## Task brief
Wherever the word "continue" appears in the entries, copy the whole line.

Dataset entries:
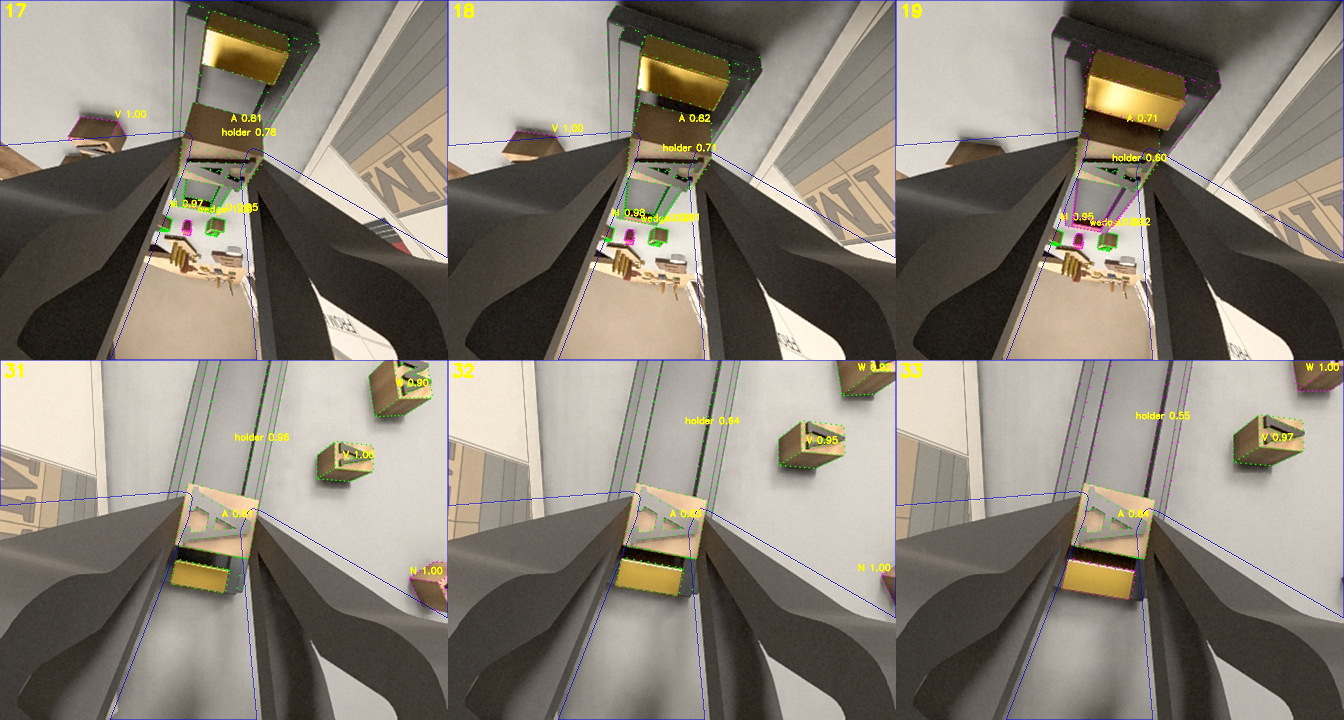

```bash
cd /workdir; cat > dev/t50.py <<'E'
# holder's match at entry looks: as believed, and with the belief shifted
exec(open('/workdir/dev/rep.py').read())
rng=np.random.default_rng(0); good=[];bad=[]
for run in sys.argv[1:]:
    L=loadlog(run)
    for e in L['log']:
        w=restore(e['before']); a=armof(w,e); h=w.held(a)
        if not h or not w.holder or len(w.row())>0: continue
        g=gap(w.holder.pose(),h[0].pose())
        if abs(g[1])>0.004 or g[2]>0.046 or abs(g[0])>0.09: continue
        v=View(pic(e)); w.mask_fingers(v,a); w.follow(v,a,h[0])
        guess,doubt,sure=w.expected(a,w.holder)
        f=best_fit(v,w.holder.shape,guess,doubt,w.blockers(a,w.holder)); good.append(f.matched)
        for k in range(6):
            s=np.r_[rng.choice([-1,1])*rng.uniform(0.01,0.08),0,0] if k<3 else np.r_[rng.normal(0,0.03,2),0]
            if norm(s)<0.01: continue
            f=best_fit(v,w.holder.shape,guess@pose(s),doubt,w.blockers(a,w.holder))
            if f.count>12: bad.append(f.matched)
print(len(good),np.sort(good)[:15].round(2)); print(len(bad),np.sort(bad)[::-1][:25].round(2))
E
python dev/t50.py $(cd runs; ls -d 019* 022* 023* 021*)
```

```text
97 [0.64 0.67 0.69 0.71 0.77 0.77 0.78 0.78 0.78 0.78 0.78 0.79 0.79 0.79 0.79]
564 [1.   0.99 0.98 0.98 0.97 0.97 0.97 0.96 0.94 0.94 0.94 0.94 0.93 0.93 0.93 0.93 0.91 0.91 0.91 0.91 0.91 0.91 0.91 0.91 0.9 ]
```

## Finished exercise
        if not h or not w.holder or len(w.row())>0: continue
        if abs(g[1])>0.004 or g[2]>0.046 or abs(g[0])>0.09: continue
            if norm(s)<0.01: continue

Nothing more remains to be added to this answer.